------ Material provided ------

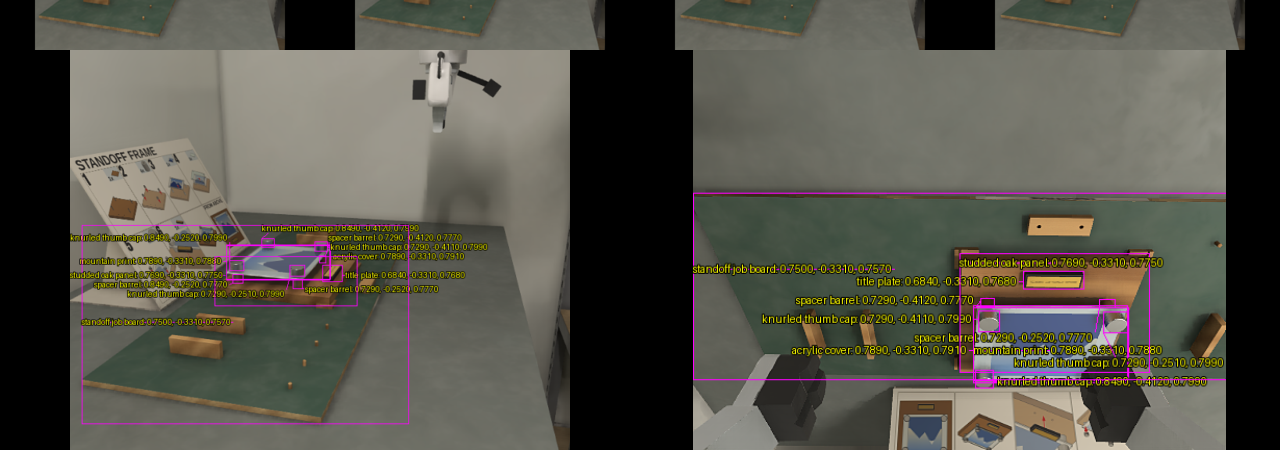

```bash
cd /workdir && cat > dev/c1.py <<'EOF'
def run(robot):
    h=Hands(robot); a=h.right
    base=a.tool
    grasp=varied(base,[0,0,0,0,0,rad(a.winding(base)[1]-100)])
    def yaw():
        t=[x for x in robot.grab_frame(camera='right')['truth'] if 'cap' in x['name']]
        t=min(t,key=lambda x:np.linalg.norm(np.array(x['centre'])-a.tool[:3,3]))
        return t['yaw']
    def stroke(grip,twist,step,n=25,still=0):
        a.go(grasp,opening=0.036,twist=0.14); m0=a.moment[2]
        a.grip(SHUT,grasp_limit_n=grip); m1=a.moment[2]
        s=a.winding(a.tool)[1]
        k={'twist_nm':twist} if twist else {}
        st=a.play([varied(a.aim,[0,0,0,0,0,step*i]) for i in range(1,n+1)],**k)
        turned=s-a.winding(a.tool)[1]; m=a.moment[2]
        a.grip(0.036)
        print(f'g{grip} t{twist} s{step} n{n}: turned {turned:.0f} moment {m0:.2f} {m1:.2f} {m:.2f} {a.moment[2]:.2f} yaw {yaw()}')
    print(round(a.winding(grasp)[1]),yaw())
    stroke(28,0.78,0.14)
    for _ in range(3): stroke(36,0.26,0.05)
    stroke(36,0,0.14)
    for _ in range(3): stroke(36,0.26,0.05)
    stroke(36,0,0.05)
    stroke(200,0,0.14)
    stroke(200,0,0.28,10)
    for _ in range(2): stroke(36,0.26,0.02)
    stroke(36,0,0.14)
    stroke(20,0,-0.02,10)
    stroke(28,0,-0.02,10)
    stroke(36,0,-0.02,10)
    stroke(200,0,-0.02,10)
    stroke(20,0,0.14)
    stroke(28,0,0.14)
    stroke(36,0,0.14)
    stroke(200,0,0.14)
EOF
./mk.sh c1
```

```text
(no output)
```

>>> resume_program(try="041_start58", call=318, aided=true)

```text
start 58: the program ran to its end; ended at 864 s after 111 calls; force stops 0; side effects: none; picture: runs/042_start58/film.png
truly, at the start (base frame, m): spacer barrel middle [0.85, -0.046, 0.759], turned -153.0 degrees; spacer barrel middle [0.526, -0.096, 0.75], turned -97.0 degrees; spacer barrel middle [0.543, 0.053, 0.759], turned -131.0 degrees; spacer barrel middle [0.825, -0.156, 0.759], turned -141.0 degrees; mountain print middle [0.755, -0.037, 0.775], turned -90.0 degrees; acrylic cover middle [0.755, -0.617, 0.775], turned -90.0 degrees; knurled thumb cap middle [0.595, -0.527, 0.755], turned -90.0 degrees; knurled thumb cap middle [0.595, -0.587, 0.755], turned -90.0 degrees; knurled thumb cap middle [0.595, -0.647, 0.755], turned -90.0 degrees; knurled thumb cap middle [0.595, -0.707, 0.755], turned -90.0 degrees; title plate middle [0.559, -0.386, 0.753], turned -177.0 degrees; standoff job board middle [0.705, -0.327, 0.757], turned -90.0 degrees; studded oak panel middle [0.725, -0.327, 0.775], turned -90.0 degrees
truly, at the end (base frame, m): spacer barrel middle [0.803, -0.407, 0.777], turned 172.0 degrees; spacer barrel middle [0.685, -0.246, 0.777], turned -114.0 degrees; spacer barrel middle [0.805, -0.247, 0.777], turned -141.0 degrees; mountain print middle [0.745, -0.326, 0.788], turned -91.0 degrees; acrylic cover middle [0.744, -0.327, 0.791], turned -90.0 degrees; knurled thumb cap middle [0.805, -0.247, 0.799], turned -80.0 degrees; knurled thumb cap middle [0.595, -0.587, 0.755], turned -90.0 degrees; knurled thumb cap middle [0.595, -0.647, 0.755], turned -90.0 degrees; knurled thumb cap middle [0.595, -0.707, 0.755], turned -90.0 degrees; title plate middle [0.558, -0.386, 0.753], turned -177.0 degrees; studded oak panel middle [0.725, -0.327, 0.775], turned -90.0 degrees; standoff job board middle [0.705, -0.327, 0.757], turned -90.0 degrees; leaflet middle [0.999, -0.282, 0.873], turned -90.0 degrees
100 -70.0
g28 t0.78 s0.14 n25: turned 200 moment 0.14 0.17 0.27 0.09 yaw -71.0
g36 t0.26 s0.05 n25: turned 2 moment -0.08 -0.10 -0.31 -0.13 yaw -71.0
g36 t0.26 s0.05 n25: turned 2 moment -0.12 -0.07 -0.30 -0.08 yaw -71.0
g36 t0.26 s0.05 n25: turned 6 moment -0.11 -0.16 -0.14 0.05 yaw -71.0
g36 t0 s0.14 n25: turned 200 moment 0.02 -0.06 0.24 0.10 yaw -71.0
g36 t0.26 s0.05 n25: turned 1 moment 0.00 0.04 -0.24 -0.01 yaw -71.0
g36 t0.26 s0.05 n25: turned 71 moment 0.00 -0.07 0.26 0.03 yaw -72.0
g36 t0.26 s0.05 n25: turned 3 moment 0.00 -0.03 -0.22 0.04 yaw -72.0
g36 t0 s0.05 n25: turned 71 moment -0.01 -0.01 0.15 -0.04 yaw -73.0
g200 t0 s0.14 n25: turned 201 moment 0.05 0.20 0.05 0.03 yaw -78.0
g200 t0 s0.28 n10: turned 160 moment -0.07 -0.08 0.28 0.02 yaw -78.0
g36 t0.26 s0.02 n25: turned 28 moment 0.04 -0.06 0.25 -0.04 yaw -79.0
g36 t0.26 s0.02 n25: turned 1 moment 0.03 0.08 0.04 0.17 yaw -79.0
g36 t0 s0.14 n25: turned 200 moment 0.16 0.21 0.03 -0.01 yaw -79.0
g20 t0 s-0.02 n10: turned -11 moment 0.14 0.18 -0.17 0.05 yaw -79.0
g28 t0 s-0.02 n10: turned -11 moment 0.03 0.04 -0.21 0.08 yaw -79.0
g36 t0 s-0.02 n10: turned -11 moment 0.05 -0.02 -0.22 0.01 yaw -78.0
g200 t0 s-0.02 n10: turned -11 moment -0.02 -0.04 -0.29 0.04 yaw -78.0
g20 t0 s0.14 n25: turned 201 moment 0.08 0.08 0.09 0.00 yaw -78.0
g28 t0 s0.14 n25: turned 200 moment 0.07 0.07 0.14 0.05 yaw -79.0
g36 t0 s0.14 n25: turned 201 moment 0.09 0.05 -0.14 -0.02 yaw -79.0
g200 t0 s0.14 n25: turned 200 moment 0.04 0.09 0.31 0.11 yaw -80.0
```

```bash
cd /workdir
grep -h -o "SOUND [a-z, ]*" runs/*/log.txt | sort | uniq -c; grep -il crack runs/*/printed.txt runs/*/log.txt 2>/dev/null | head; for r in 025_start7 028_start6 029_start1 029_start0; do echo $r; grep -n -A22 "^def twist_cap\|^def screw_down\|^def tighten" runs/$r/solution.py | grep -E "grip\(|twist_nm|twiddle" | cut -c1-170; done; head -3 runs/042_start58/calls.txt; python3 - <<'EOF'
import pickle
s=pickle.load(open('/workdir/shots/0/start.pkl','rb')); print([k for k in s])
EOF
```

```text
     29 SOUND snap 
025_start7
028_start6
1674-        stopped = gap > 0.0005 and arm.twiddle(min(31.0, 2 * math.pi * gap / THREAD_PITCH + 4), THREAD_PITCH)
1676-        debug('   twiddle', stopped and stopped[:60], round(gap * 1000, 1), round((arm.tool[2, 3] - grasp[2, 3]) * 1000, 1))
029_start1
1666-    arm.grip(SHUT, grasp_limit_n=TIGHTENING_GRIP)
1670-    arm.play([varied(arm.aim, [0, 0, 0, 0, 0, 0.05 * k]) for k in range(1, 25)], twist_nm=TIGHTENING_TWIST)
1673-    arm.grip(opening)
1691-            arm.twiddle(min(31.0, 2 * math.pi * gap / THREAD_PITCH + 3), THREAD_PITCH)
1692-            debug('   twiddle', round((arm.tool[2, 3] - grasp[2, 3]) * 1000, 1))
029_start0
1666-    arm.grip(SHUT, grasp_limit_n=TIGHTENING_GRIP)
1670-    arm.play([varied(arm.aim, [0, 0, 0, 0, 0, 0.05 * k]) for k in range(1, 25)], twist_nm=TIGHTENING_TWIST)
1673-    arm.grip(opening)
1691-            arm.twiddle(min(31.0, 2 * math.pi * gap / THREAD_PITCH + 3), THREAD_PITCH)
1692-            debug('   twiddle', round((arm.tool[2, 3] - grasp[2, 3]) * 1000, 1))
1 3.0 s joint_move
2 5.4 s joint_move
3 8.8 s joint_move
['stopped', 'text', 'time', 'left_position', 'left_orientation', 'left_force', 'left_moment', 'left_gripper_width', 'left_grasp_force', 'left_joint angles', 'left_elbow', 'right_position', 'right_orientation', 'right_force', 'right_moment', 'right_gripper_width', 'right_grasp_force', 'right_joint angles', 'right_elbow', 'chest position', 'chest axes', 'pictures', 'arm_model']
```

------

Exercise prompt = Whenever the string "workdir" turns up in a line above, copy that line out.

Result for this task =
cd /workdir && cat > dev/c1.py <<'EOF'
cd /workdir
s=pickle.load(open('/workdir/shots/0/start.pkl','rb')); print([k for k in s])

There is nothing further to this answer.